Leeds City Council has expanded its free fitness program for residents aged 60 and over, adding 14 new weekly sessions across the city from July 2026, with no registration fee, no equipment needed, and no prior fitness experience required. The move brings the total number of council-funded senior exercise classes to 38 per week citywide.
The timing is deliberate. Public health data published by NHS West Yorkshire in May 2026 showed that physical inactivity among over-65s in Leeds costs the local health system an estimated £47 million annually in preventable hospital admissions and long-term condition management. Meanwhile, loneliness and social isolation remain stubbornly high in several inner-city wards, with Burmantofts and Richmond Hill among those flagged in the council's own 2025 Community Wellbeing Report as priority areas for intervention. Free, accessible group exercise is one of the cheapest levers the council can pull to address both problems at once.
The classes run under the Active Leeds banner, which the council has operated since 2018. New sessions this summer include seated yoga on Monday mornings at Armley Leisure Centre on Carr Croft, balance and mobility classes on Wednesday afternoons at the John Charles Centre for Sport in Beeston, and a walking football group that meets every Friday at 10am at the East Leeds Leisure Centre on Wykebeck Valley Road.
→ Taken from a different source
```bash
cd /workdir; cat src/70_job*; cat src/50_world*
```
The Meanwood-based Age UK Leeds hub on Stonegate Road is also hosting twice-weekly strength and stretch sessions, delivered in partnership with Leeds Beckett University's Carnegie School of Sport.
Who Can Join and How to Sign Up
Eligibility is simple: residents must be 60 or older and hold a Leeds postcode. Sessions are free at the point of access, funded through a £1.2 million allocation from the council's Public Health ring-fenced budget approved in March 2026. Participants do not need a GP referral, though the council encourages anyone with a recent diagnosis or ongoing cardiovascular condition to speak with their doctor before starting. Drop-in attendance is welcome at most venues, though the Carnegie-backed classes at Stonegate Road require a one-time phone registration through Age UK Leeds on 0113 389 3000.
Research consistently backs the intervention. A 2024 study by the Centre for Ageing Better found that older adults who participate in structured group exercise at least twice a week report a 34 percent reduction in feelings of social isolation within three months. The same study noted that free access was the single biggest barrier-removal factor — more significant than venue proximity or class timing. Leeds isn't the first UK city to act on this: Sheffield City Council launched a comparable scheme in 2023, and Bristol followed in early 2025. Leeds' program, however, is larger in scope than either, measured by weekly session count.
What Comes Next for the Program
Active Leeds says it will review attendance data at the end of September 2026 to decide whether to extend the program through winter. Low uptake of the original 24 sessions last year — particularly in Harehills and Chapeltown — prompted this summer's expansion, with outreach workers now visiting community centres, libraries, and places of worship to spread the word face-to-face rather than relying solely on council website listings.
A full, searchable timetable of all 38 weekly sessions is available at the Active Leeds portal on the Leeds City Council website. Sessions fill up, particularly those at the John Charles Centre, so arriving 15 minutes early is advisable for first-timers. The council has also confirmed that BSL-interpreted sessions will be available at Armley Leisure Centre twice monthly from August, following a pilot introduced last winter.
For anyone weighing up whether group exercise is right for them, the NHS recommends that adults over 65 aim for at least 150 minutes of moderate activity per week. Two free Active Leeds classes — each typically 45 minutes — would cover more than half that target, at no cost to the participant.